Sehat dan sakit merupakan kondisi biopsikososial yang menyatu dalam kehidupan manusia. Pengenalan konsep sehat dan sakit, baik secara fisik maupun psikis merupakan bagian dari pengenalan manusia terhadap kondisi dirinya dan bagaimana penyesuaiannya dengan lingkungan sekitar (Putri, dkk, 2015). Putri dkk. (2015) juga menjelaskan bahwa kesehatan mental yang baik untuk individu merupakan kondisi dimana individu terbebas dari segala jenis gangguan jiwa, dan kondisi dimana individu dapat berfungsi secara normal dalam menjalankan hidupnya khususnya dalam menyesuaikan diri untuk menghadapi masalah-masalah yang mungkin ditemui sepanjang hidupnya.

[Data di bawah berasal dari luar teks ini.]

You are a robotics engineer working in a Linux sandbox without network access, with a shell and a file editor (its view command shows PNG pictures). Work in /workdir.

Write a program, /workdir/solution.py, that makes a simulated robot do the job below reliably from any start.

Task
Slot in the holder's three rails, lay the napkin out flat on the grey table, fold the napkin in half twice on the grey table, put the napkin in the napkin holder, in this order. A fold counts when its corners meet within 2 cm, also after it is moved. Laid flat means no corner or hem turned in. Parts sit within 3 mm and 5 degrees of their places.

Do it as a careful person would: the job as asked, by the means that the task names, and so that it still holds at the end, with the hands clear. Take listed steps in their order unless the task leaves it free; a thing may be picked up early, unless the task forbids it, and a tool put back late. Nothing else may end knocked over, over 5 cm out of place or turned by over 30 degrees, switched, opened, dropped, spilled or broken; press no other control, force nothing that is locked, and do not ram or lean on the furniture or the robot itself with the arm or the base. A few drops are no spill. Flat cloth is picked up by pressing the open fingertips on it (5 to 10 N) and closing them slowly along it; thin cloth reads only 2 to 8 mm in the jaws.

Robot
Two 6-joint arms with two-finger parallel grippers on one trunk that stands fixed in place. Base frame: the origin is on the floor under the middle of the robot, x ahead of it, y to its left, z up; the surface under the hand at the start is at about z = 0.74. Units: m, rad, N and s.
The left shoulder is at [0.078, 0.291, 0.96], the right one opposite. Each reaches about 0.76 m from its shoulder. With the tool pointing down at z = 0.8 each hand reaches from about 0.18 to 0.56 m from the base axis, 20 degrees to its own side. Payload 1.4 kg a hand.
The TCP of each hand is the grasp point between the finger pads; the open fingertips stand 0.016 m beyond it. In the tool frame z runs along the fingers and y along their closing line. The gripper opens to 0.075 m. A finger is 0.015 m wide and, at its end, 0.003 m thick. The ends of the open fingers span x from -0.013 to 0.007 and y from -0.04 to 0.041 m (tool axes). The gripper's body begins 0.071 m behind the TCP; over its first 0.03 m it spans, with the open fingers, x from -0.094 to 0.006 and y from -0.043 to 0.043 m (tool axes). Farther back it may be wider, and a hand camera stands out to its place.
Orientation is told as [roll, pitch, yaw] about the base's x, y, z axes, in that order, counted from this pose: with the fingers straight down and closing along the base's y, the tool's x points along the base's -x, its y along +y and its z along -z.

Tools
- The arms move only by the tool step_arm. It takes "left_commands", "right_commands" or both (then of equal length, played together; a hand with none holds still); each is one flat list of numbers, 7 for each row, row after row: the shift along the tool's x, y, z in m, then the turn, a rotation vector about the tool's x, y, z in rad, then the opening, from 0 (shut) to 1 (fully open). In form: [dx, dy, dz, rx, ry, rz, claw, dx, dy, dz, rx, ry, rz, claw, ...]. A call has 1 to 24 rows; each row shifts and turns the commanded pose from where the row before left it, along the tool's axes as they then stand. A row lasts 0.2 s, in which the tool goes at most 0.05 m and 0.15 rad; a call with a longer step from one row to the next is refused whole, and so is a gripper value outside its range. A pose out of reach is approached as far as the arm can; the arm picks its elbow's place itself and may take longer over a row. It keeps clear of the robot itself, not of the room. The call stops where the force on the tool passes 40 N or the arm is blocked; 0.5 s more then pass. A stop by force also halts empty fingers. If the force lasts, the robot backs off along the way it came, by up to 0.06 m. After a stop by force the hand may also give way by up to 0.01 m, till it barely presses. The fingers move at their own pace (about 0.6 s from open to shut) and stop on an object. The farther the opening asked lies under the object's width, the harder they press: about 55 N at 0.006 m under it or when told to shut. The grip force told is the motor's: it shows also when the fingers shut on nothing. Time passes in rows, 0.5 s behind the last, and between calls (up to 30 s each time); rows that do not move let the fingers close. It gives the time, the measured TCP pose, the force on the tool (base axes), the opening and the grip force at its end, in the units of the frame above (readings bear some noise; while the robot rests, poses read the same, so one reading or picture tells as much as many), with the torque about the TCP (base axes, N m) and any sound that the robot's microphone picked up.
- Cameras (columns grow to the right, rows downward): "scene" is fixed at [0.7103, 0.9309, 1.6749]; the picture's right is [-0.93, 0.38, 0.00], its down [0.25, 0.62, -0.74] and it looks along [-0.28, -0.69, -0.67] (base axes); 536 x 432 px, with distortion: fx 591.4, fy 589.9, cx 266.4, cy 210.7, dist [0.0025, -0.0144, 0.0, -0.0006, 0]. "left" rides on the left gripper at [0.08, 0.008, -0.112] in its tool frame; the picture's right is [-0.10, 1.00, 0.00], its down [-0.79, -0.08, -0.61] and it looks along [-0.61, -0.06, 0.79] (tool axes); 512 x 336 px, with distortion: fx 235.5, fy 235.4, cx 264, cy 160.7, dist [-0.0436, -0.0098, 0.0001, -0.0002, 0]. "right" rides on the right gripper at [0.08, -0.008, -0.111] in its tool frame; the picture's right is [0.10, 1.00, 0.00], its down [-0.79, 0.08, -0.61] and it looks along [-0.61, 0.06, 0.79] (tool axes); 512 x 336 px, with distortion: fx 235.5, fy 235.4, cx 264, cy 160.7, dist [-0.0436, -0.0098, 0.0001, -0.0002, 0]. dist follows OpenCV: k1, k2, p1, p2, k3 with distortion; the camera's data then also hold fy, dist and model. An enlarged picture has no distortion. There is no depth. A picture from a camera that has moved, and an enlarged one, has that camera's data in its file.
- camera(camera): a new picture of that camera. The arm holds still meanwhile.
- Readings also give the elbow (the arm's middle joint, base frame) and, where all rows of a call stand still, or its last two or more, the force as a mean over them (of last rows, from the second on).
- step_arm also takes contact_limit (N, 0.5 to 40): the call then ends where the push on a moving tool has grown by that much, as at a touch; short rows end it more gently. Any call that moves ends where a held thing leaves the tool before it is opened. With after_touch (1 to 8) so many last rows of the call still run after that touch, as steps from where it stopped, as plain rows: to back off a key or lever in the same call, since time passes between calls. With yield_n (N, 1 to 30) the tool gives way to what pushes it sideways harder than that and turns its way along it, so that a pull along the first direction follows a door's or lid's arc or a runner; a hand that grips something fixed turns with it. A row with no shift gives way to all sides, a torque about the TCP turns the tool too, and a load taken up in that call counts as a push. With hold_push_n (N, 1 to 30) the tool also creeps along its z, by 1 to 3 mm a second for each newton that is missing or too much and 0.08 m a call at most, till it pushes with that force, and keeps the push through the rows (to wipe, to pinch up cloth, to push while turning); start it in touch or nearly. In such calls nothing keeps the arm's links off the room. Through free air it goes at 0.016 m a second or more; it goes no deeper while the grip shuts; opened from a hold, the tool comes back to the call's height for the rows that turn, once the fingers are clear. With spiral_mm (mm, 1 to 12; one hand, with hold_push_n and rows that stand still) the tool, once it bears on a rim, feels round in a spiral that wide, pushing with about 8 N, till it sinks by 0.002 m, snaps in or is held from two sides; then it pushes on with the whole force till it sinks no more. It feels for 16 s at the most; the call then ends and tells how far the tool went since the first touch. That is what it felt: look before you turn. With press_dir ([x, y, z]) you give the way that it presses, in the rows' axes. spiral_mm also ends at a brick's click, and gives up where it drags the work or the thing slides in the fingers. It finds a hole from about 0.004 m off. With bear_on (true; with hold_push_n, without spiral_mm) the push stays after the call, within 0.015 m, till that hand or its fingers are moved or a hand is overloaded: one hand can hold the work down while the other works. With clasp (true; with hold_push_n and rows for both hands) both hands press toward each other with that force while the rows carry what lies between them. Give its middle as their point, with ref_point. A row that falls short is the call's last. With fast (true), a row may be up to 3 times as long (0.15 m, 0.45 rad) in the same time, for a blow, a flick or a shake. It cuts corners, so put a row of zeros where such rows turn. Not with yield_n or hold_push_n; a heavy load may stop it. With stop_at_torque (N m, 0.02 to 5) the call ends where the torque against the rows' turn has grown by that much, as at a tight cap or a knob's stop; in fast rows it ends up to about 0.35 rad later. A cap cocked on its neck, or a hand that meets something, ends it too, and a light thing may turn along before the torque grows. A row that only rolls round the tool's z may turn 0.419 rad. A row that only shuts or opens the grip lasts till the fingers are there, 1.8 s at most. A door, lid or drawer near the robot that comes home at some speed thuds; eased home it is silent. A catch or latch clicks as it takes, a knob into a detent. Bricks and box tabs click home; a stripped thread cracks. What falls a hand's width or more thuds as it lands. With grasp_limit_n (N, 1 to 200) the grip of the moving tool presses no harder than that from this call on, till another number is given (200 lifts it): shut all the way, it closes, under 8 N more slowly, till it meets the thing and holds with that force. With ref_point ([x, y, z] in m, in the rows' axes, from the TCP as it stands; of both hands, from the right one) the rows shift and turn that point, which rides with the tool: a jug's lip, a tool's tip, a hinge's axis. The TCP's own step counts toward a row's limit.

World Health Organization (dalam Putri, dkk, 2015) mengatakan bahwa kesehatan mental merupakan kondisi dari kesejahteraan yang disadari individu, yang di dalamnya terdapat kemampuan-kemampuan untuk mengelola stres kehidupan yang wajar, untuk bekerja secara produktif dan menghasilkan, serta berperan serta di komunitasnya. Namun, masalah gangguan mental di Indonesia masih sangat tinggi prevalensinya. Berdasarkan data Riset Kesehatan Dasar (Riskesdas) Kementerian Kesehatan Republik Indonesia (dalam Soebiantoro, 2017), tingkat kecenderungan kasus gangguan kesehatan mental (emosional) yang ditunjukkan melalui gejala seperti depresi dan panik/kecemasan adalah sebanyak 6% pada kalangan 15 tahun kea tas (sekitar empat belas juta orang). Badan Penelitian dan Pengembangan Kesehatan (Soebiantoro, 2017) juga menjelaskan bahwa kasus gangguan schizophrenia terdapat prevalensi sebanyak 1.7% tiap 1000 penduduk atau sekitar 400000 orang.            

Advertisement

Namun, pada kenyataannya penggunaan layanan kesehatan mental (seperti psikolog dan psikiater) masih terhalang dengan adanya stigma kepada penderita gangguan mental yang datang baik dari individu itu sendiri maupun lingkungan sosial (Soebiantoro, 2017). Manifestasi stigma tersebut terjadi ketika penderita gangguan kesehatan mental dipasung dan diisolasi dari masyarakat sekitar karena rasa malu keluarga. Kementrian Kesehatan (dalam Norjani, 2013) memperkirakan terdapat 18.000 lebih penderita gangguan jiwa dipasung di Sampit, Kalimantan Tengah.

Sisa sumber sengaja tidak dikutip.